Charges on Indictment Offence Maximum Sentence Cumulation
1 Failing to stop after a motor vehicle accident [s 61(1)(a) of the Road Safety Act 1986] 10 years [s 61(3) Road Safety Act 1986] Licence interventino: Mandatory 4 year cancellation and disqualification following conviction [s 61(6) Road Safety Act 1986] 18 months Base
2 Failing to render assistance after an accident [s 61(1)(b) RoadSafety Act 1986] 10 years [s 61(3) Road Safety Act 1986] Licence interventino: Mandatory 4 year cancellation and disqualification following conviction [s 61(6) Road Safety Act 1986] 18 months 6 months
Summary charge Unlicensed driving [s 18(1) Road Safety Act 1986] 3 months [s 18(1) Road Safety Act 1986] 1 month 1 month
Total Effective Sentence: 2 years and 1 months imprisonment
Non-Parole Period: 12 months imprisonment
Pre-Sentence detention declaration pursuant to s 18(1) of the Sentencing Act 1991: 87 days
6AAA Statement: The learned sentencing judge stated that the sentence she would have imposed if the applicant had been convicted of this offence after a trial would have been 3 years imprisonment, with the applicant becoming eligible for parole after serving 2 years of that sentence.
Other relevant orders: All Victorian licences and/or permits held by the applicant were cancelled and he was disqualified from obtaining any such licence or permit for 4 years from 6 November 2013.
  1. The applicant is a Vietnamese citizen who arrived in Australia on a temporary tourist visa in 1994.  He applied for a protection visa in 1996, but was refused. The applicant was directed to leave the country by the Department of Immigration, but continued to reside in Australia without a visa and was not apprehended by the authorities.  Following the accident he applied for a visa based on the fact that he was now in a relationship with an Australian resident.  He was given a bridging visa because he had not been properly notified about the failure of his protection visa application.  Because he had no visa for many years, the applicant never held a Victorian drivers’ licence.  

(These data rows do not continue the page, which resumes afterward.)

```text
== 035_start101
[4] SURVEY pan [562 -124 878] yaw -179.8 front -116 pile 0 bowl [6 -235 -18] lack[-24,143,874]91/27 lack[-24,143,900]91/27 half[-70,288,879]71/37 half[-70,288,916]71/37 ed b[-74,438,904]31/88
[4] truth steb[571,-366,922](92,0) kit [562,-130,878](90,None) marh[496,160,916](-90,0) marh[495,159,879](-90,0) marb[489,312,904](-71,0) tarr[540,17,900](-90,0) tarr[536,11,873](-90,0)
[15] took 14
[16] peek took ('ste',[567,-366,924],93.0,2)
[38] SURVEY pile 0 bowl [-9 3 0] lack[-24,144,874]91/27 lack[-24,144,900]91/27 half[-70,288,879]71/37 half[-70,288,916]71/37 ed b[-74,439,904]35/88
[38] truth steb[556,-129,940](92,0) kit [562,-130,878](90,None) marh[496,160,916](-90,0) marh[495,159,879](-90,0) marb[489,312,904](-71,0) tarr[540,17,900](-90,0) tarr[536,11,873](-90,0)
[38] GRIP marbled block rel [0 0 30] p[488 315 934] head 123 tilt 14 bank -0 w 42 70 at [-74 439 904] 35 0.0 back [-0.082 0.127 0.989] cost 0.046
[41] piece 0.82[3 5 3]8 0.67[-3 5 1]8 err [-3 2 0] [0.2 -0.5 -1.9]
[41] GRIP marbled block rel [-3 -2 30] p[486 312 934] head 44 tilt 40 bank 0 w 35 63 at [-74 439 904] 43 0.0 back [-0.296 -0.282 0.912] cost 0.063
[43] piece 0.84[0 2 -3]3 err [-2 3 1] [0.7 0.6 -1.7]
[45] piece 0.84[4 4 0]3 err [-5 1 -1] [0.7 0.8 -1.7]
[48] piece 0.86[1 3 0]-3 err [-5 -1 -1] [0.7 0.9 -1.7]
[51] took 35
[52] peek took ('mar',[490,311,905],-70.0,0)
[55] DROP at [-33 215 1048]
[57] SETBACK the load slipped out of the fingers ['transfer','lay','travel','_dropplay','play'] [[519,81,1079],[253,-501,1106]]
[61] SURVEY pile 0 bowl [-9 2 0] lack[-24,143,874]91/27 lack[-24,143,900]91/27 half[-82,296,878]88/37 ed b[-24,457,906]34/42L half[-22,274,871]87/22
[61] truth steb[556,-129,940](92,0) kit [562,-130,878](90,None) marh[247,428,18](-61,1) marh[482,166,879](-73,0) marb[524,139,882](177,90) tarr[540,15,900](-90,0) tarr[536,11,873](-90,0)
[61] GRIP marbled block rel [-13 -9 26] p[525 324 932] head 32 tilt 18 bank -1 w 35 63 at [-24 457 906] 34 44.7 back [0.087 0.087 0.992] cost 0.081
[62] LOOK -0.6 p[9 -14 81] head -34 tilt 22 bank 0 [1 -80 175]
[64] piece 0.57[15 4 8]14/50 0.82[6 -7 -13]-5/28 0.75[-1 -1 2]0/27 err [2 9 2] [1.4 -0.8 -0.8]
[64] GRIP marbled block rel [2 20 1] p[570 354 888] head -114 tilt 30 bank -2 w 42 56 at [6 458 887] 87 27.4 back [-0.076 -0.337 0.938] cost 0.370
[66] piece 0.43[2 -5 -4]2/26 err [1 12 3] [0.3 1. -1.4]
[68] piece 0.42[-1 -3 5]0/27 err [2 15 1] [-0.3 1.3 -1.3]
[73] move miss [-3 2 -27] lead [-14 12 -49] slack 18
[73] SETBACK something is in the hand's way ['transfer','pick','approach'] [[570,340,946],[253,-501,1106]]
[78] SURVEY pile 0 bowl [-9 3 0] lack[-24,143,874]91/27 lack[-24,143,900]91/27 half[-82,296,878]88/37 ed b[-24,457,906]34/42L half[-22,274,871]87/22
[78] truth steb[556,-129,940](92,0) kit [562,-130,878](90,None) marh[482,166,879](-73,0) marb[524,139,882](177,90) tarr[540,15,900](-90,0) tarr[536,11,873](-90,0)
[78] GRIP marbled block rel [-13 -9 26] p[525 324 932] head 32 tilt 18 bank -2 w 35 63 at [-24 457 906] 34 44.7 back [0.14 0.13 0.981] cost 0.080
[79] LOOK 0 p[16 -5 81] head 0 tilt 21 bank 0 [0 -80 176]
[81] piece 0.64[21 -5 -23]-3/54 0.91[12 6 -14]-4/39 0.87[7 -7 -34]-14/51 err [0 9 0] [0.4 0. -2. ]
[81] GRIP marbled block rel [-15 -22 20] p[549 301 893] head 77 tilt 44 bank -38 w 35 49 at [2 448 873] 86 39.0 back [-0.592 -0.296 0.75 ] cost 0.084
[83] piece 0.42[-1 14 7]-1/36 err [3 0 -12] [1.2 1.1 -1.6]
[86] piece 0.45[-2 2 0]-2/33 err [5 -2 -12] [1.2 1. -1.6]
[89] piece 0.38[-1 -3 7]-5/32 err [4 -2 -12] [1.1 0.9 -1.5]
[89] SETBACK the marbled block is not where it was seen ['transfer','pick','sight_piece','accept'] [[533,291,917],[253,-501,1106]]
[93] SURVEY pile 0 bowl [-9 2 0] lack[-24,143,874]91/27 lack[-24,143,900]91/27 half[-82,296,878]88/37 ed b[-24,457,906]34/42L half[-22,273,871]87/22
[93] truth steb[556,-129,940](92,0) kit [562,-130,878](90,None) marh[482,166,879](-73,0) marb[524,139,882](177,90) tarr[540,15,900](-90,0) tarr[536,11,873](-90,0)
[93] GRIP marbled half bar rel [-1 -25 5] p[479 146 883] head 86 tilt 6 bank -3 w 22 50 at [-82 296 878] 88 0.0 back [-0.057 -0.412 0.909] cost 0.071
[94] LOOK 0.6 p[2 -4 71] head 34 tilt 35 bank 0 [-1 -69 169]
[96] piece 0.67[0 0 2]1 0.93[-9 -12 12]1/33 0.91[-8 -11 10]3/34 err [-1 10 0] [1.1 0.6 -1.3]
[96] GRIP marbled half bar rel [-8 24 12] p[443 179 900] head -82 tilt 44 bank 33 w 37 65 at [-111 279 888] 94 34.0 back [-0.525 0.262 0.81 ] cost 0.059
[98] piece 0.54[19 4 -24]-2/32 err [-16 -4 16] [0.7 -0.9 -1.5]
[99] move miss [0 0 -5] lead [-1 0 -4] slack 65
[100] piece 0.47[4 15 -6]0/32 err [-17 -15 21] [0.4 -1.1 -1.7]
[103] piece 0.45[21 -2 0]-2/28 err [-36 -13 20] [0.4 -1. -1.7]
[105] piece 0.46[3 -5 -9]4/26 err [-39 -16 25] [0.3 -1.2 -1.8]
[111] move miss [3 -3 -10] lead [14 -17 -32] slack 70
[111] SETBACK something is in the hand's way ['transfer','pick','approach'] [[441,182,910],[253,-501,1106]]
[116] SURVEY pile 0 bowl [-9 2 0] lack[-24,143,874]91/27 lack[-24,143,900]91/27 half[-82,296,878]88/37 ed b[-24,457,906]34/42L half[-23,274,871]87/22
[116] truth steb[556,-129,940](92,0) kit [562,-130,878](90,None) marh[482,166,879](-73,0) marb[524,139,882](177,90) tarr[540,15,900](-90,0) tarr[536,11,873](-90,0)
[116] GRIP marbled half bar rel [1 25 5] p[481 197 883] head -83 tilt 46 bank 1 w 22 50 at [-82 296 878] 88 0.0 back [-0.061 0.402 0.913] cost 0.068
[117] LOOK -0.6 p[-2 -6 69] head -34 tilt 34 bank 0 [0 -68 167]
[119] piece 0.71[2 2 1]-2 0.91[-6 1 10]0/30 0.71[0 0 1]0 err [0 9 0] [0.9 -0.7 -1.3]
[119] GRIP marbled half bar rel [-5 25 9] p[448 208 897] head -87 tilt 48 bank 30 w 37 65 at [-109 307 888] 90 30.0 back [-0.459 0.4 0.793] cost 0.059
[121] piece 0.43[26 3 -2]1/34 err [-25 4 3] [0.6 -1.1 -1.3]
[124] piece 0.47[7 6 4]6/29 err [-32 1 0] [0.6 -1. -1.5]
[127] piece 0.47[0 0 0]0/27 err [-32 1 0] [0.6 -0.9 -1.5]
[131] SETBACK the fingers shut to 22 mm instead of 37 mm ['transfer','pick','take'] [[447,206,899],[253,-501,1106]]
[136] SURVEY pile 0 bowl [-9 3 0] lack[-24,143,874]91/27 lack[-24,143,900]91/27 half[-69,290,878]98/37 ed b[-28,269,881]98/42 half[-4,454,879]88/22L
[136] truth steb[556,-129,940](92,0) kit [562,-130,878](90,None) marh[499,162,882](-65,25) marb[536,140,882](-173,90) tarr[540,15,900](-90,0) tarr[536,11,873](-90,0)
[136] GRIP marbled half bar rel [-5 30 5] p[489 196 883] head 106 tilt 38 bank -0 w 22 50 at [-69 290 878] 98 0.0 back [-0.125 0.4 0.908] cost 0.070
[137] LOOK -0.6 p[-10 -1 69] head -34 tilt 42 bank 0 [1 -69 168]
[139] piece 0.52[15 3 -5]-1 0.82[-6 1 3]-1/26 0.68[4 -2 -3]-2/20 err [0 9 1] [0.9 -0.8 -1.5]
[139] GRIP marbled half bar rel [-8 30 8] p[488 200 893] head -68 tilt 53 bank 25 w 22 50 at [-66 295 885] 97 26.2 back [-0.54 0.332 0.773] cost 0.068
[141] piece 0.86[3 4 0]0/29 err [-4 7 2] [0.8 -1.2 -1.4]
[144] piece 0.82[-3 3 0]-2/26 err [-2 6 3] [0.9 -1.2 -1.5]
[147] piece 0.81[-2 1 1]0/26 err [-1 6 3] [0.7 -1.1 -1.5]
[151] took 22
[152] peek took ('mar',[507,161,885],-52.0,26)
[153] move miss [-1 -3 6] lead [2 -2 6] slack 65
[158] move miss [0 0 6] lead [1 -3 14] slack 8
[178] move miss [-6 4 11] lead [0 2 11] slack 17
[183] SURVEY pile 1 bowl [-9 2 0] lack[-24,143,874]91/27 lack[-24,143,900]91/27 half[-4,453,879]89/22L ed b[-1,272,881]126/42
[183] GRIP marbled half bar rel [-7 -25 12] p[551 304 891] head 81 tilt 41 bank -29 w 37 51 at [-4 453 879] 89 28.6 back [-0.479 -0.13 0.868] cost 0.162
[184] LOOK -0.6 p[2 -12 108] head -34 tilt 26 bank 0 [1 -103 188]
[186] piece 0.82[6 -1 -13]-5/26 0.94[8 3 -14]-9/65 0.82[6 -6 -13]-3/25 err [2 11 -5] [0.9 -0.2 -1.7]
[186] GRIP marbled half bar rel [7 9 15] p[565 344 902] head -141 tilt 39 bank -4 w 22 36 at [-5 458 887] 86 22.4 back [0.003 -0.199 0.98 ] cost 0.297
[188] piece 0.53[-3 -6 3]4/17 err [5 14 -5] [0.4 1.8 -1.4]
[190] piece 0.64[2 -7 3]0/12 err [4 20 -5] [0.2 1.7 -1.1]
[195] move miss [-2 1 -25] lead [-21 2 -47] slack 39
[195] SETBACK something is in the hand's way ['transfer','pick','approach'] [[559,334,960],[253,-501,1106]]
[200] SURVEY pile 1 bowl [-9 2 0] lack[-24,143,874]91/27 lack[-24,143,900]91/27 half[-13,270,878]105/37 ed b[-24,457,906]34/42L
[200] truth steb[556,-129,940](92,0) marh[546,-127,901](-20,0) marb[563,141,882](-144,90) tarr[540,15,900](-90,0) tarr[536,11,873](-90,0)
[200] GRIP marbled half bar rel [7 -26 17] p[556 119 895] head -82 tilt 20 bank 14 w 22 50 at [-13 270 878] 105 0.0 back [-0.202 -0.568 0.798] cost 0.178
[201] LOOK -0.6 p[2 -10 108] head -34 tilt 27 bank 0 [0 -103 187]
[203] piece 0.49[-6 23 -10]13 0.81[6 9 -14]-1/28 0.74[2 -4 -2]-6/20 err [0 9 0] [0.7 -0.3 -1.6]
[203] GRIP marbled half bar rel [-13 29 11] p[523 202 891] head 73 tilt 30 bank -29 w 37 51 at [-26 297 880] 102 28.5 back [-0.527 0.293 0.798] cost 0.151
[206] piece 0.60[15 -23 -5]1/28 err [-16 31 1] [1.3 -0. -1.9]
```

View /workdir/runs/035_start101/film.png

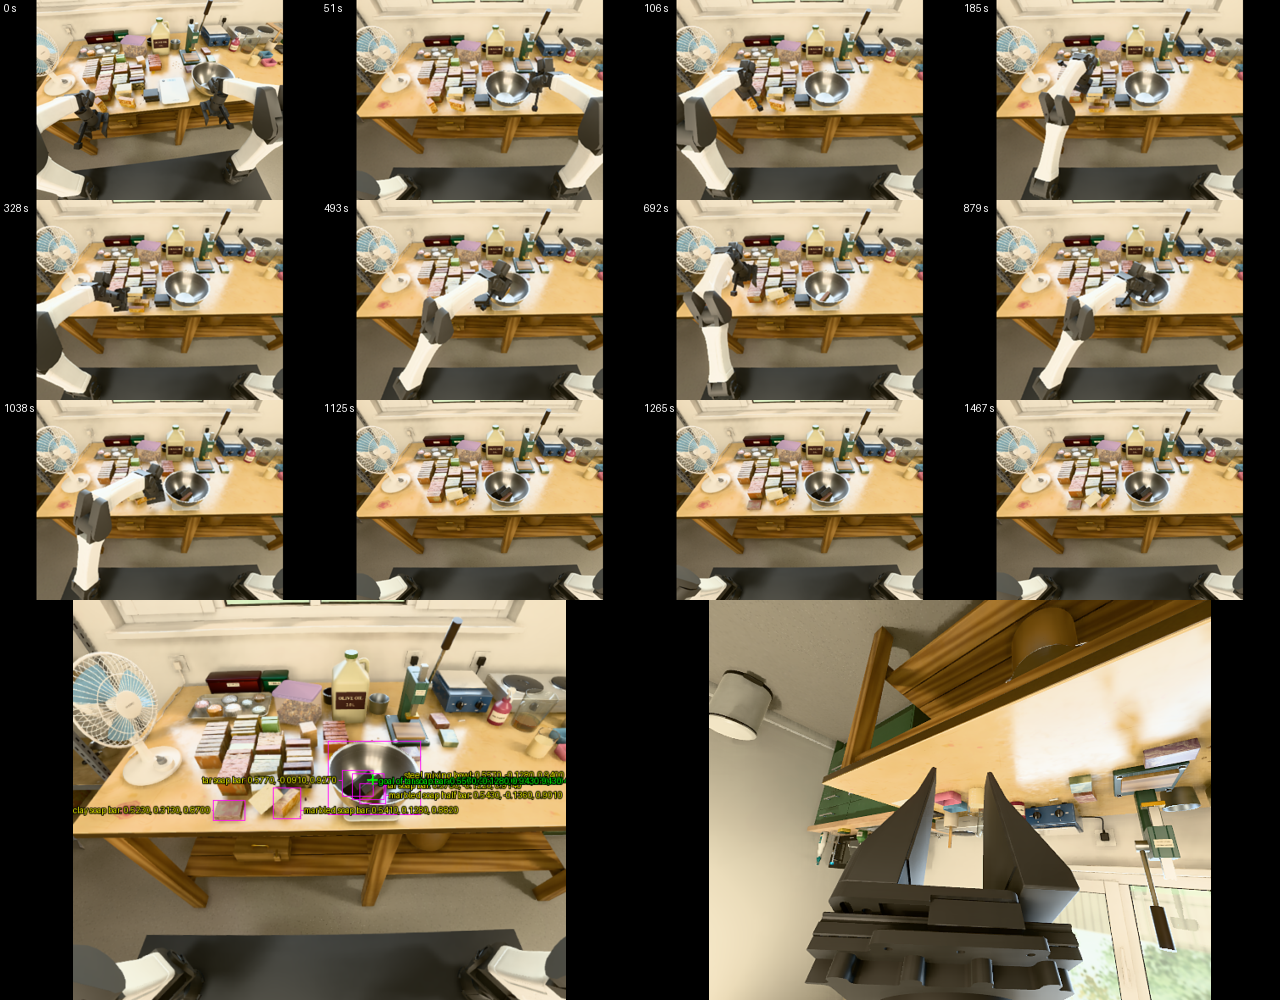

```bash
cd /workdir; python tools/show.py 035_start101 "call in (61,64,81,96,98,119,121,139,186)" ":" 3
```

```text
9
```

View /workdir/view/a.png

  1. On 25 April 2013, the deceased, Ali Naem Dakhil, and his friend Al Sabonchi, were walking down Ballarat Road in Footscray towards Mr Sabonchi’s home.  The two men had been drinking throughout the evening and were very drunk.  At the same time the applicant was driving down Ballarat Road in a Maroon Honda Prelude.

  1. At approximately 8:30pm, the two men approached the intersection with Park Street.  Approximately 15 metres from the intersection, Mr Dakhil strayed onto Ballarat Road.  Mr Sabonchi called out to Mr Dakhil to warn him of the oncoming traffic and Mr Dakhil doubled back and attempted to return to the footpath. About one metre from the footpath, Mr Dakhil stopped with his back to the oncoming traffic.  The applicant’s car struck Mr Dakhil on the front passenger side.  He was thrown across the windscreen and came to rest approximately 17 metres from the point of impact.  Mr Dakhil received significant head injuries as a result of the accident and was rushed to hospital.  He died the following day.  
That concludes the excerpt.